Thank you for your comments, which indicated the necessary corrections to our manuscript and allowed us to improve it. If possible, we made changes that included adding figures and supplementing information about, among others, the structure of the gene or mouse orthologus. Unfortunately, many studies on the action of the SERPINA3 protein in cells are performed in the context of its presence in cancer cells. As the reviewer rightly pointed out, this topic was presented by Soman and Nair.
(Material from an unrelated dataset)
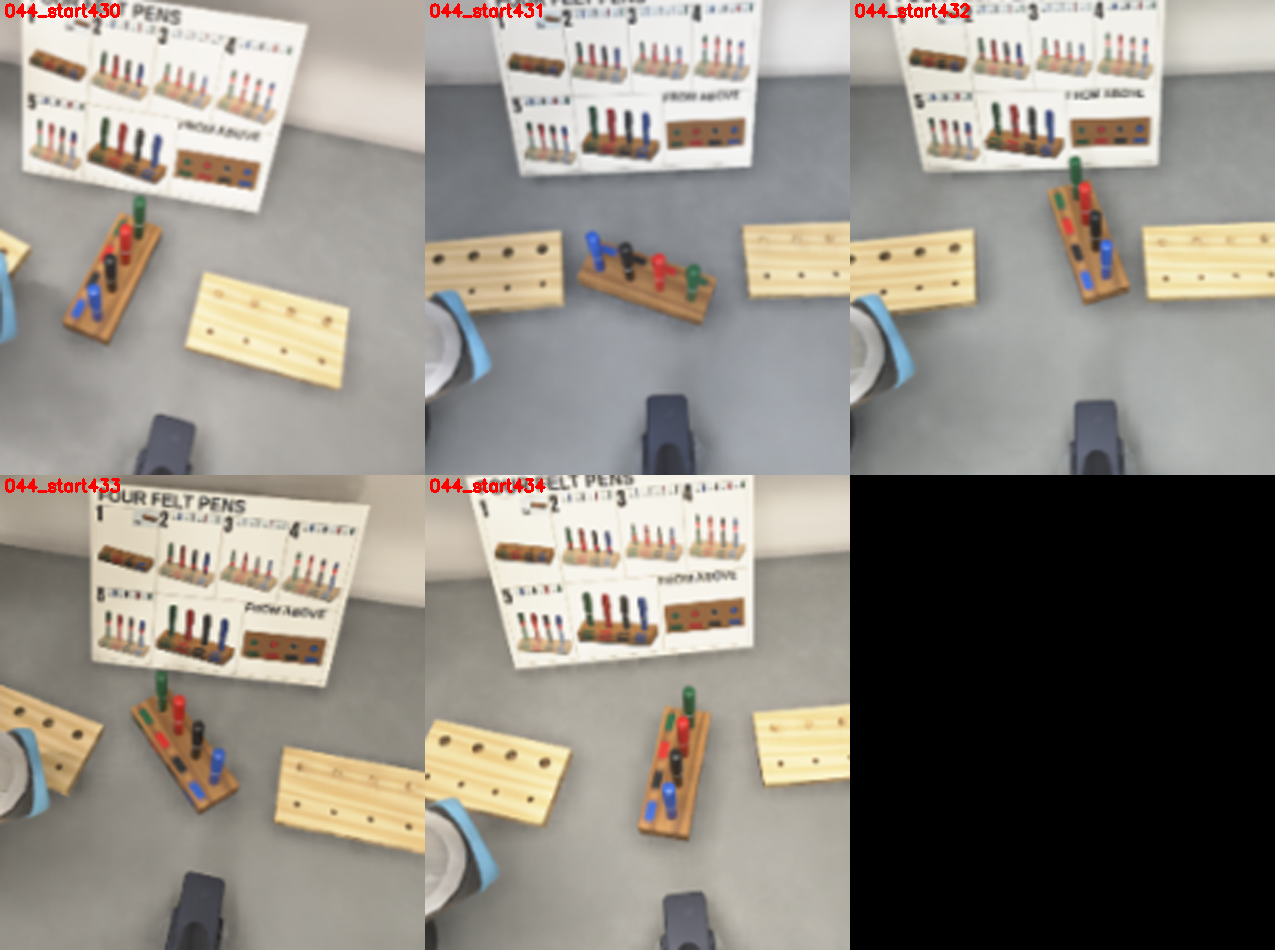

The problem is that in other states of the body, the processes in which the SERPINA3 protein seems to be involved are not so precisely studied, so they cannot be described as such, and at the same time the observations so far indicate the existence of significant differences in the action of SERPINA3 in different situations, which we tried to emphasize more strongly in the revised manuscript. The revised manuscript was linguistically corrected by the MDPI publishing house.

Round 2

Reviewer 2 Report

Much improved with nice figures. But there are still mentions of the serpin's proteolytic activity on page 4 at line 2 and 9. These should be removed. The serpin does not have proteolytic activity.

Author Response

Dear Reviewer,

Thank you for this comment, of course, I corrected the indicated fragments (you can see them below) so as to remove the erroneous information replacing it with the correct one:

The main function of SERPINA3 is the inhibition of serine proteases, such as chymotrypsins, cathepsin G, and mast cell chymase, by binding them in a stable complex, which prevents them from the proteolytic activity and consequently leads to changes in the extracellular matrix (ECM) [15–17].

Interestingly, such protein–DNA interaction does not affect the inhibitory activity of serine proteases [18].